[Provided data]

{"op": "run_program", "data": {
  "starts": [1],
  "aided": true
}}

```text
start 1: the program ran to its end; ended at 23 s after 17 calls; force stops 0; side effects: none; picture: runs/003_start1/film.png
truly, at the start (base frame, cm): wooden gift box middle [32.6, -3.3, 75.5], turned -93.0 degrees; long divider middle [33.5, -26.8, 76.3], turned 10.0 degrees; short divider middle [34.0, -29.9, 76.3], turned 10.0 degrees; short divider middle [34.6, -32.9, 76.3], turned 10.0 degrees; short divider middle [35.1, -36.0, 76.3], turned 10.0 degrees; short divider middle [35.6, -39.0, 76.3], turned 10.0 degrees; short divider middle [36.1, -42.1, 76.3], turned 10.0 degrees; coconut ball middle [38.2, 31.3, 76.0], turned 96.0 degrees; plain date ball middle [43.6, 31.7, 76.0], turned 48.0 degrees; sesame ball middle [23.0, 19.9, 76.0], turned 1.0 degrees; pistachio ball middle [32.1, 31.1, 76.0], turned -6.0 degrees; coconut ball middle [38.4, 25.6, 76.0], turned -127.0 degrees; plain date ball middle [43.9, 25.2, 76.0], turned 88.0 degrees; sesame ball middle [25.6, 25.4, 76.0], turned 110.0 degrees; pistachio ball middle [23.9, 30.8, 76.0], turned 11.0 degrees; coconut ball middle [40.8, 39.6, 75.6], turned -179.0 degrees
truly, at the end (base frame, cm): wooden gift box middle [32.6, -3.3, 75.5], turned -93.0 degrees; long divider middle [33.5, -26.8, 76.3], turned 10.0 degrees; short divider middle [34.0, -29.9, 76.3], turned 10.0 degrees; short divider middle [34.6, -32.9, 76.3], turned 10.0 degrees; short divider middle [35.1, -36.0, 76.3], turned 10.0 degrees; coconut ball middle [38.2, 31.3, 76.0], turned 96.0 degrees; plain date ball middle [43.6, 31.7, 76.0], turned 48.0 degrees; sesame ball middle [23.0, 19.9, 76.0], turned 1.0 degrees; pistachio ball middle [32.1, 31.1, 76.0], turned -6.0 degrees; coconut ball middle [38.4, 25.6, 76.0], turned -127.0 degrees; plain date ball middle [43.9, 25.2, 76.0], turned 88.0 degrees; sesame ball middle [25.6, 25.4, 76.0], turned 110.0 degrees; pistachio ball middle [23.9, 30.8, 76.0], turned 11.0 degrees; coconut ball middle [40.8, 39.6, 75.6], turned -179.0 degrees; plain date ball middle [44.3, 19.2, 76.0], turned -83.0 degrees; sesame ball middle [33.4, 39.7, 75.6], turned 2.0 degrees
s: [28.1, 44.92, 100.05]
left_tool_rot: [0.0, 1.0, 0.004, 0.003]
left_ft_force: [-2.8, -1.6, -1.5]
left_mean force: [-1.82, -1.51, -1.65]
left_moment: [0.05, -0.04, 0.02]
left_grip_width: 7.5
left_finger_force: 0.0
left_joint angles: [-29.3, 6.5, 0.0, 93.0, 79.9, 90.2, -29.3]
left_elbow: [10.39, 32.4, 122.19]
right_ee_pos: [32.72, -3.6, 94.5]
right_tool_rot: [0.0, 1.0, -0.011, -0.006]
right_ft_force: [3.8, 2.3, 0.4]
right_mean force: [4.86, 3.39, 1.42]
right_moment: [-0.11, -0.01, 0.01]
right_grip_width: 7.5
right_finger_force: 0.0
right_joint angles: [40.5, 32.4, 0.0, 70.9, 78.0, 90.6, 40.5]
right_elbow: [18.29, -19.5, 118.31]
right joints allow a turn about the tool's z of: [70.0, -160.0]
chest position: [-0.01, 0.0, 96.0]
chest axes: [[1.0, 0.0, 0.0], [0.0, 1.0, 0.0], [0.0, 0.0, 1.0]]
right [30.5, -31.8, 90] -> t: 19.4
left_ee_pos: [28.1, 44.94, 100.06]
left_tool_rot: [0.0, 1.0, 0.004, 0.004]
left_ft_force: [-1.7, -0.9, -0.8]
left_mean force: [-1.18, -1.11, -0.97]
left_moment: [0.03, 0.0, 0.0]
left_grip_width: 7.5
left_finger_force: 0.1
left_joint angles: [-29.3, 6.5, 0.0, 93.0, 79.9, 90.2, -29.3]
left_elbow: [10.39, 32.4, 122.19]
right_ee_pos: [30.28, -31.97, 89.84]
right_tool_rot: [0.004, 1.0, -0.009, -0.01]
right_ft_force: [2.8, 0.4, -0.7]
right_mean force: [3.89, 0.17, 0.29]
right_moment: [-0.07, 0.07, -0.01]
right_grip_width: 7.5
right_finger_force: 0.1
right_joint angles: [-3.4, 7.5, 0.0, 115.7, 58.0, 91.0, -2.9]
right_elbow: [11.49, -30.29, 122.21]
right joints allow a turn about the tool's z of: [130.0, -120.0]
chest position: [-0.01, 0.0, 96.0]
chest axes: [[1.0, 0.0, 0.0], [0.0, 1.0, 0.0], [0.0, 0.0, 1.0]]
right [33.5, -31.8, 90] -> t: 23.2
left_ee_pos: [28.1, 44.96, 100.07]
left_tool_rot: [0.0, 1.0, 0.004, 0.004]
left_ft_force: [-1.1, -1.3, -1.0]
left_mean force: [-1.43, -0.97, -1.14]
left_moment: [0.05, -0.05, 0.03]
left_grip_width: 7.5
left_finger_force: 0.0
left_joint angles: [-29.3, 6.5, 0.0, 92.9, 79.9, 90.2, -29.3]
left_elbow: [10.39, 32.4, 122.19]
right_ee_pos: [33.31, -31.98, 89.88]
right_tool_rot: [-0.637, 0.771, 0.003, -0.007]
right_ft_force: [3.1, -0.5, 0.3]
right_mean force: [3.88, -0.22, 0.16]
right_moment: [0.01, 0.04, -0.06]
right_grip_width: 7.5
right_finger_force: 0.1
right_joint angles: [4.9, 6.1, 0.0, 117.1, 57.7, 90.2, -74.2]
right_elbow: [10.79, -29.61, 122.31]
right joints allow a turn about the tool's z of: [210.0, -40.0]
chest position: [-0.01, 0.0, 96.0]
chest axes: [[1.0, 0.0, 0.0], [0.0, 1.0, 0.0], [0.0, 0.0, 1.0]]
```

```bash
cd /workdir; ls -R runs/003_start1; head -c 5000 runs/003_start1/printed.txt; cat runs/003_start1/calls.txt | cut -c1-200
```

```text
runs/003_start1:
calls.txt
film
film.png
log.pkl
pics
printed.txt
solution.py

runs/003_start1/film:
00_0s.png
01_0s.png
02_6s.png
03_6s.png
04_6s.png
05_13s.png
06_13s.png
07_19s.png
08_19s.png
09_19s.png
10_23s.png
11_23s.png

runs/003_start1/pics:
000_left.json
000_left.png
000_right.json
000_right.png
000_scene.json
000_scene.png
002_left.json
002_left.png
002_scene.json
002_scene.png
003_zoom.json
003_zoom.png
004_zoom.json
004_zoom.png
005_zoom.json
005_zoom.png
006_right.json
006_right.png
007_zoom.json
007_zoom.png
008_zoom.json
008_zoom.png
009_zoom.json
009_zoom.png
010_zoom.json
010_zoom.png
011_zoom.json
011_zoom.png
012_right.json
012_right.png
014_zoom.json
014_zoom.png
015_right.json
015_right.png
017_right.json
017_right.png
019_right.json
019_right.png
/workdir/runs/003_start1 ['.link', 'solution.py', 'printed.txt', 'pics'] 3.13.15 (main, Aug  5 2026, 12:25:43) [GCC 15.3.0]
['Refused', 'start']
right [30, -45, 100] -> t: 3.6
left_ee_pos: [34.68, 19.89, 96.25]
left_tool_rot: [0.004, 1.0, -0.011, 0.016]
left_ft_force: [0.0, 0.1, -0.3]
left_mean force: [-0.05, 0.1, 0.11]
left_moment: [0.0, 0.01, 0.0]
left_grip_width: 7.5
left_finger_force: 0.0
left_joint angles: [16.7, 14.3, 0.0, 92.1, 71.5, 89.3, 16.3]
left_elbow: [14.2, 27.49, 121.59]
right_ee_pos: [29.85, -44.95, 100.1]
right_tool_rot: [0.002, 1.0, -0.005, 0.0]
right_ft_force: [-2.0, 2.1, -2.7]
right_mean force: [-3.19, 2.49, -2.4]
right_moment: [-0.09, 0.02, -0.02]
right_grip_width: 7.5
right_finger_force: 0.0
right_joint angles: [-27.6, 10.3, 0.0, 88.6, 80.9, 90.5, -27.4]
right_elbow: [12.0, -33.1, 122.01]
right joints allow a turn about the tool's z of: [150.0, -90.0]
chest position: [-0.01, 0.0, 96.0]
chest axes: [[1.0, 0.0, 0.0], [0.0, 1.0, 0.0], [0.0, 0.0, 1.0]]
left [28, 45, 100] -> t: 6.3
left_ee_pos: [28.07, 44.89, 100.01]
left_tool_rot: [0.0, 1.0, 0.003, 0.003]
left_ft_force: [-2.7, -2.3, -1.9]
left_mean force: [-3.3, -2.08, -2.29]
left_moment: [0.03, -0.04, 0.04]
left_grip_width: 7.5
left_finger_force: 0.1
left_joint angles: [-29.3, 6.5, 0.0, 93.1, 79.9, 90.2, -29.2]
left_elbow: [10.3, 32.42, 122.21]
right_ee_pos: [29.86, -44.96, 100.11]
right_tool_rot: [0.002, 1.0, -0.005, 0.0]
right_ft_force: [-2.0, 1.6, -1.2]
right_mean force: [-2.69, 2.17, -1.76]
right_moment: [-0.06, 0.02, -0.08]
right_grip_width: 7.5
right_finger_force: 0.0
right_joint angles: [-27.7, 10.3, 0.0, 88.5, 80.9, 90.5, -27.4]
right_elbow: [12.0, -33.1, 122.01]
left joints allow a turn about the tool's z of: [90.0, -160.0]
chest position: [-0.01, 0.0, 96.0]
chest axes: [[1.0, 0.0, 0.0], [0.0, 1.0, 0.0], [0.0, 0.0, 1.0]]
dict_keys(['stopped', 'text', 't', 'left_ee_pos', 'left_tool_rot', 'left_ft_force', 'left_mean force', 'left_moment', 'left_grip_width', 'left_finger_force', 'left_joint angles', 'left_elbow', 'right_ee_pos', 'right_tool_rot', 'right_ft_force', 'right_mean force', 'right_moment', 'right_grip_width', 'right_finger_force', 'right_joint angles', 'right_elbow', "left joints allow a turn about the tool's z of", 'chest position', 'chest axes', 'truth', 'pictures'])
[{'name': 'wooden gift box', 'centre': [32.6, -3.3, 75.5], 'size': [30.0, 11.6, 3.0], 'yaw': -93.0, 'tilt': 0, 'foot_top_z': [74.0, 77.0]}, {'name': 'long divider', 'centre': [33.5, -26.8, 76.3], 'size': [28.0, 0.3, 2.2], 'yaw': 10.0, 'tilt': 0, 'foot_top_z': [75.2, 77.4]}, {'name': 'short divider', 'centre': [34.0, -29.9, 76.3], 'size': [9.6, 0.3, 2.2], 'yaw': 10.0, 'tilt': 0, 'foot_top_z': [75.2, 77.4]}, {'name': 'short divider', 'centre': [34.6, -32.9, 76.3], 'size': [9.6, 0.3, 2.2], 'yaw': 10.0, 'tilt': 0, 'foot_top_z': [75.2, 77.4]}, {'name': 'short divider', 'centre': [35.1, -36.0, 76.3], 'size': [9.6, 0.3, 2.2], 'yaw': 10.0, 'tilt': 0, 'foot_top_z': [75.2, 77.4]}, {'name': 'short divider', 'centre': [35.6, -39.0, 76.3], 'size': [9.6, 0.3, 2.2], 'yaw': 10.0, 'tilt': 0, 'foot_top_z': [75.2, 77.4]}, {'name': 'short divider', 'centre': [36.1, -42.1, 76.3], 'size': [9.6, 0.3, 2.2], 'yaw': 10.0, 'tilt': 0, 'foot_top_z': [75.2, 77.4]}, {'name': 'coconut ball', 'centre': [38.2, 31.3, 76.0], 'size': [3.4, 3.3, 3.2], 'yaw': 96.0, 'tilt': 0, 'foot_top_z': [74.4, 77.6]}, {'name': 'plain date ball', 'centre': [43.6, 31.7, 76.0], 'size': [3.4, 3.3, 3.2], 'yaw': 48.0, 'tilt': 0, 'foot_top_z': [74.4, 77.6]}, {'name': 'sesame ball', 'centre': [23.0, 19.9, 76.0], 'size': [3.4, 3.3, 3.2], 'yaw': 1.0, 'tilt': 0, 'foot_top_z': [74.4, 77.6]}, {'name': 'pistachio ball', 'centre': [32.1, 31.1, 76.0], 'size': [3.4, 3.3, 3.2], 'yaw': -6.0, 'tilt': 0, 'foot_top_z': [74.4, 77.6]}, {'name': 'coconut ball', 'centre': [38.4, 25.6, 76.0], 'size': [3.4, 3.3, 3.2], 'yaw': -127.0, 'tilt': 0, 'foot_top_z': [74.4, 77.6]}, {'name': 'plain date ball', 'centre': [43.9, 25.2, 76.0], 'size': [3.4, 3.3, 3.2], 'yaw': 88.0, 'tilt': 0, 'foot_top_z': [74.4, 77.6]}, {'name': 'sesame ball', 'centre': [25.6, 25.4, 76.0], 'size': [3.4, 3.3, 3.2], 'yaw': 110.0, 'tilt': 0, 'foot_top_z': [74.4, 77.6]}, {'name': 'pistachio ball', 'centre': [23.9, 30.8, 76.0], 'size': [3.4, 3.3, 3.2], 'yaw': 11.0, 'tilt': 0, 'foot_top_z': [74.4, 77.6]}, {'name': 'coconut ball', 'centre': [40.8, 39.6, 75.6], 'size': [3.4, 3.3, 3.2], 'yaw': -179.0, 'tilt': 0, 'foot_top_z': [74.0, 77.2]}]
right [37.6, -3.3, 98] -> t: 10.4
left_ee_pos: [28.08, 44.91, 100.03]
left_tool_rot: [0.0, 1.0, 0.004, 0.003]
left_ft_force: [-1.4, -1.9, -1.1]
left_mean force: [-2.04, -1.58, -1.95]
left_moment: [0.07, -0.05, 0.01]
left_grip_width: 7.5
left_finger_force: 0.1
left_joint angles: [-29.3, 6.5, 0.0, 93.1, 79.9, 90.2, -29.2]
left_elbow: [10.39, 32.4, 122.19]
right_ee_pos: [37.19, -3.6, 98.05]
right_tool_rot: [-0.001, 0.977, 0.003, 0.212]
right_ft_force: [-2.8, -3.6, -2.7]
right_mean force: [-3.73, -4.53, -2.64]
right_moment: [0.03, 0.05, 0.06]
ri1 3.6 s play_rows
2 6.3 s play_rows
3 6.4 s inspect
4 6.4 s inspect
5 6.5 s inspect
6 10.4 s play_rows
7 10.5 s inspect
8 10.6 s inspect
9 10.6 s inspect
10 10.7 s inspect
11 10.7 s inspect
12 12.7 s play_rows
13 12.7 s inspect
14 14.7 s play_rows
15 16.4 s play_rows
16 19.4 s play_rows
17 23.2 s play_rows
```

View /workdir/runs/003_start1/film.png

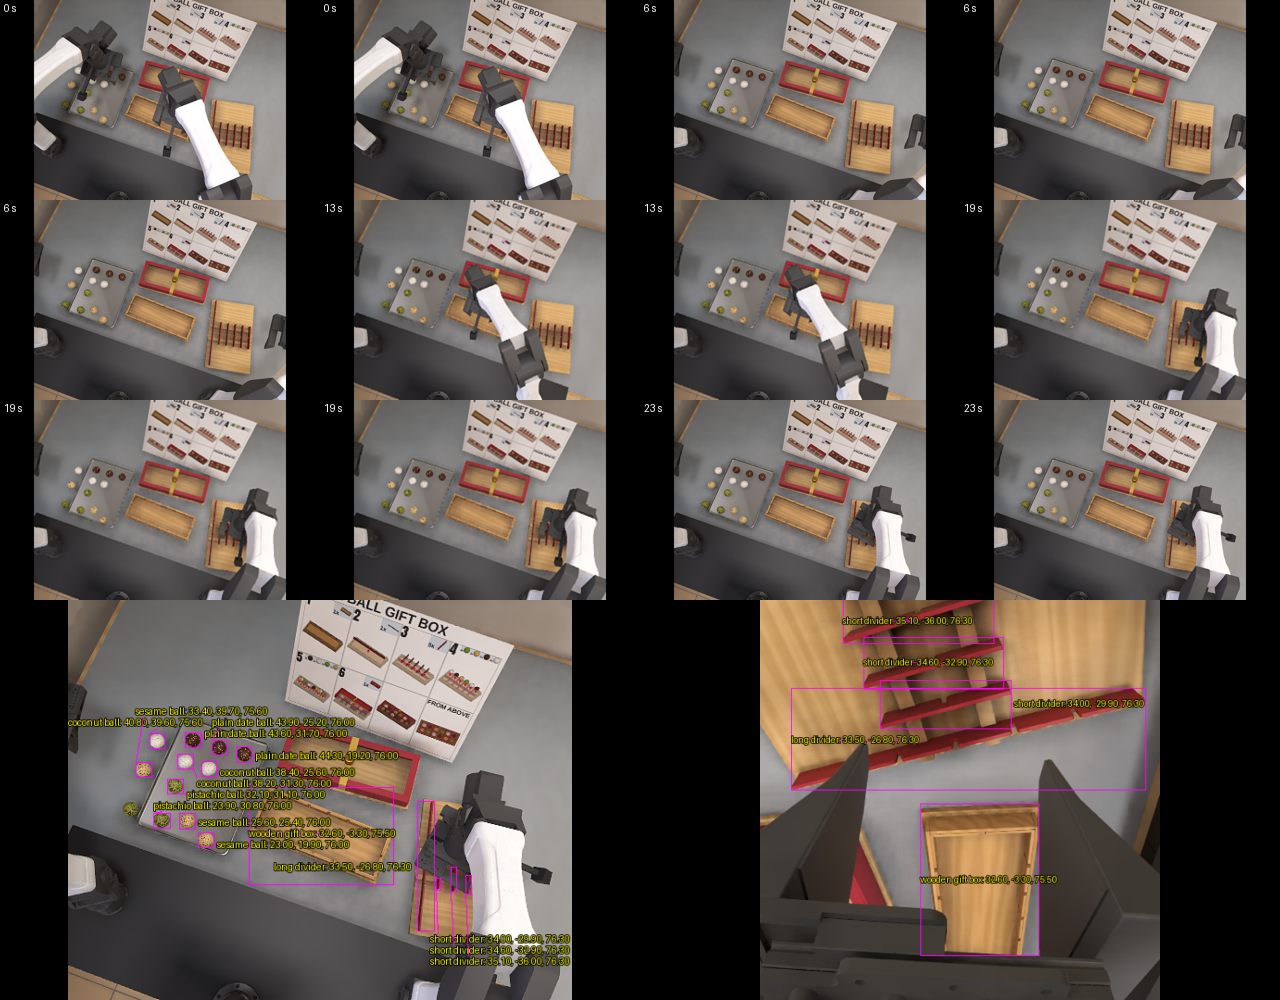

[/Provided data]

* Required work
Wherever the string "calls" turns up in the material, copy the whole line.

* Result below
start 1: the program ran to its end; ended at 23 s after 17 calls; force stops 0; side effects: none; picture: runs/003_start1/film.png
cd /workdir; ls -R runs/003_start1; head -c 5000 runs/003_start1/printed.txt; cat runs/003_start1/calls.txt | cut -c1-200
calls.txt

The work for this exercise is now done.